Wilhelmshaven - Beim Inlinehockey-Länderpokal in Assenheim – einem Turnier für Landesauswahlmannschaften der Altersklasse U 16 – hat das Team Niedersachsen den Sieg nur knapp verpasst. Angefeuert von zahlreichen Fans schaffte es die Auswahl bis ins Finale, zog dort aber gegen Nordrhein-Westfalen den Kürzeren und landete damit auf Platz zwei.

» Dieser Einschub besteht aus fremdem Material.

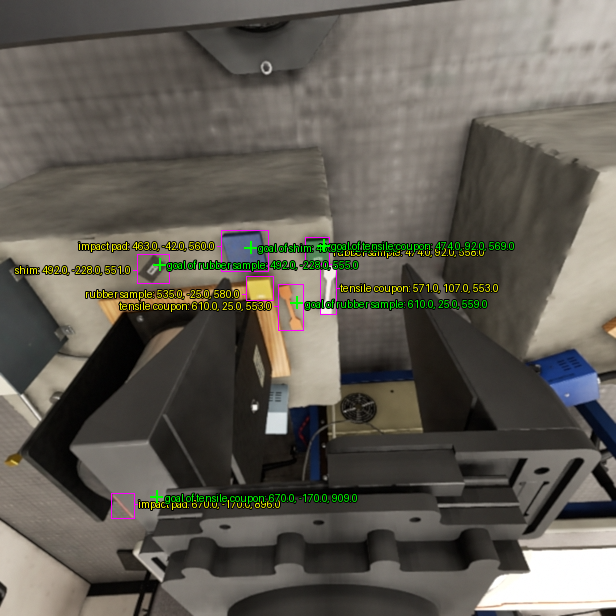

In Assenheim (Hessen) – der Heimspielstätte des Nord-Erstligisten Rhein Main Patriots – trat der talentierte Inlinehockey-Nachwuchs an zwei Tagen gegeneinander an. Im Team Niedersachsen gingen auch Spieler aus den benachbarten Bundesländern Schleswig-Holstein und Hamburg auf Torejagd. Mit dabei Akteure aus Bissendorf, Empelde, Lüneburg, Bergedorf, Kiel sowie Romi Conrads und Fynn Stindt von den Jade Warriors aus Wilhelmshaven. Die Verantwortung lag in Händen des Lüneburger Trainergespanns Klaas Jeschke und Alexander Walden.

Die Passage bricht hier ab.